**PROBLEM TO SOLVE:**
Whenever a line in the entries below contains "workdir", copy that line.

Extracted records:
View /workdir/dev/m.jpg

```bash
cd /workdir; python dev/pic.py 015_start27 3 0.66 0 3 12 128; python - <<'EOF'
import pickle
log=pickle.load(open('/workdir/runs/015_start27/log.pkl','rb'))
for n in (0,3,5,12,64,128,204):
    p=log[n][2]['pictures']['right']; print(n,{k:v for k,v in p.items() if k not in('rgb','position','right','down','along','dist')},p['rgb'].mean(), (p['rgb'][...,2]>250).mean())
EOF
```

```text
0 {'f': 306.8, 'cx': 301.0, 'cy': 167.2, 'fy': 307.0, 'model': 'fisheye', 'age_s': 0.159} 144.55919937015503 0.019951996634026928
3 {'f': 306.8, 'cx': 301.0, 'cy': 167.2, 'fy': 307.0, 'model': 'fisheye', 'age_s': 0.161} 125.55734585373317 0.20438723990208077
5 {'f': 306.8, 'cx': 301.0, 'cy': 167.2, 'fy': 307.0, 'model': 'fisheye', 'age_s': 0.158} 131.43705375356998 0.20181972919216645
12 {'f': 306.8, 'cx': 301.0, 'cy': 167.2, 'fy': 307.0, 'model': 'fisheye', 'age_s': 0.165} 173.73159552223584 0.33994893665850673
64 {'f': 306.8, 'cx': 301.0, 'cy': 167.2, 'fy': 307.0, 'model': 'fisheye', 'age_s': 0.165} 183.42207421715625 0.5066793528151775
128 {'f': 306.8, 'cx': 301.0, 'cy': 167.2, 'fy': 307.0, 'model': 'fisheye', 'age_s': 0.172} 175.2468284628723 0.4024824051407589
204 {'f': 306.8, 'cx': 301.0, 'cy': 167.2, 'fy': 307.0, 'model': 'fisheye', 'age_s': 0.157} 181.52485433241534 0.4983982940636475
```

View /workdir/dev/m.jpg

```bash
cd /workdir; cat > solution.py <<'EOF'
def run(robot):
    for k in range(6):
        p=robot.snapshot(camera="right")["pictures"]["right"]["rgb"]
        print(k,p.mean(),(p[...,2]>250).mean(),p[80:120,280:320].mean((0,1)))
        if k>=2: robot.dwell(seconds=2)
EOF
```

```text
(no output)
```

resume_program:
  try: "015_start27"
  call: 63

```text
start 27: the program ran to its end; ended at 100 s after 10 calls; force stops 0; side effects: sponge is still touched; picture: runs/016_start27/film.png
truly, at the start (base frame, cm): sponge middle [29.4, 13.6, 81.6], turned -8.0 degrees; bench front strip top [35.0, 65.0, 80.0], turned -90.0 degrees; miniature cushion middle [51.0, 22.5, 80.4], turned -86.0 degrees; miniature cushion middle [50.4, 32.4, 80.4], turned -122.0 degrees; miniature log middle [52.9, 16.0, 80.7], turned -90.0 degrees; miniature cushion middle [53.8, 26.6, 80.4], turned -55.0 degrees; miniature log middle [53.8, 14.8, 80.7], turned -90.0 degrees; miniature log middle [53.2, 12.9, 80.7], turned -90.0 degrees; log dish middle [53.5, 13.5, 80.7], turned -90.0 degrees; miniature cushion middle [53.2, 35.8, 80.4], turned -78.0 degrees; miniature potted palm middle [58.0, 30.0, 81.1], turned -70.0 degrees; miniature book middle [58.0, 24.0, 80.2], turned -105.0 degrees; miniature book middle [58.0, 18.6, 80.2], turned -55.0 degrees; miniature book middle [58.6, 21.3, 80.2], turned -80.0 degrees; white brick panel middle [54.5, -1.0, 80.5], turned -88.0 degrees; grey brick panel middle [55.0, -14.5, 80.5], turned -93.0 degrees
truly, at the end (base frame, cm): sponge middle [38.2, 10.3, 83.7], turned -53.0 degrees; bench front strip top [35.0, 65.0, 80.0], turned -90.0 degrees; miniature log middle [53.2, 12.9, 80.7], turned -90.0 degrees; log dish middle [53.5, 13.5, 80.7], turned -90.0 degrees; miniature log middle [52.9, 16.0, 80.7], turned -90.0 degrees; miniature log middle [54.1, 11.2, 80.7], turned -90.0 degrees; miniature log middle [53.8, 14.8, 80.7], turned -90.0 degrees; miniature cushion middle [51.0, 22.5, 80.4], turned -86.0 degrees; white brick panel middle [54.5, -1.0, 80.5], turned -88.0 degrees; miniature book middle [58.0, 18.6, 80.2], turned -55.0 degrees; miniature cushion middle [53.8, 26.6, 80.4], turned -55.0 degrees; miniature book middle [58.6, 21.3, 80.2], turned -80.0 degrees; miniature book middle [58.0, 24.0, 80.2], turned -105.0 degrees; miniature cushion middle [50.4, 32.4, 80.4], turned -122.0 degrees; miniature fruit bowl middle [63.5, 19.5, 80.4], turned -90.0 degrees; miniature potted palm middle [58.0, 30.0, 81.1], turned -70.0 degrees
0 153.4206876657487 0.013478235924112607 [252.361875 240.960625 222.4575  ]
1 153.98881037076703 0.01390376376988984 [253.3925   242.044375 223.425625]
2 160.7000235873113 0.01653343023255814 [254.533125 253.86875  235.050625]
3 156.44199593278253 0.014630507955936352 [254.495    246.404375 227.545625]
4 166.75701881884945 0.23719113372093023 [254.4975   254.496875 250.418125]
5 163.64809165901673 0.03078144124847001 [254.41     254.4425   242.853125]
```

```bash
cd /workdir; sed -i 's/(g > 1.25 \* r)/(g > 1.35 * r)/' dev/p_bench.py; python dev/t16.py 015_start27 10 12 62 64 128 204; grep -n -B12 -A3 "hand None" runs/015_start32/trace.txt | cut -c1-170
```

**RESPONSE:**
View /workdir/dev/m.jpg
cd /workdir; python dev/pic.py 015_start27 3 0.66 0 3 12 128; python - <<'EOF'
log=pickle.load(open('/workdir/runs/015_start27/log.pkl','rb'))
View /workdir/dev/m.jpg
cd /workdir; cat > solution.py <<'EOF'
cd /workdir; sed -i 's/(g > 1.25 \* r)/(g > 1.35 * r)/' dev/p_bench.py; python dev/t16.py 015_start27 10 12 62 64 128 204; grep -n -B12 -A3 "hand None" runs/015_start32/trace.txt | cut -c1-170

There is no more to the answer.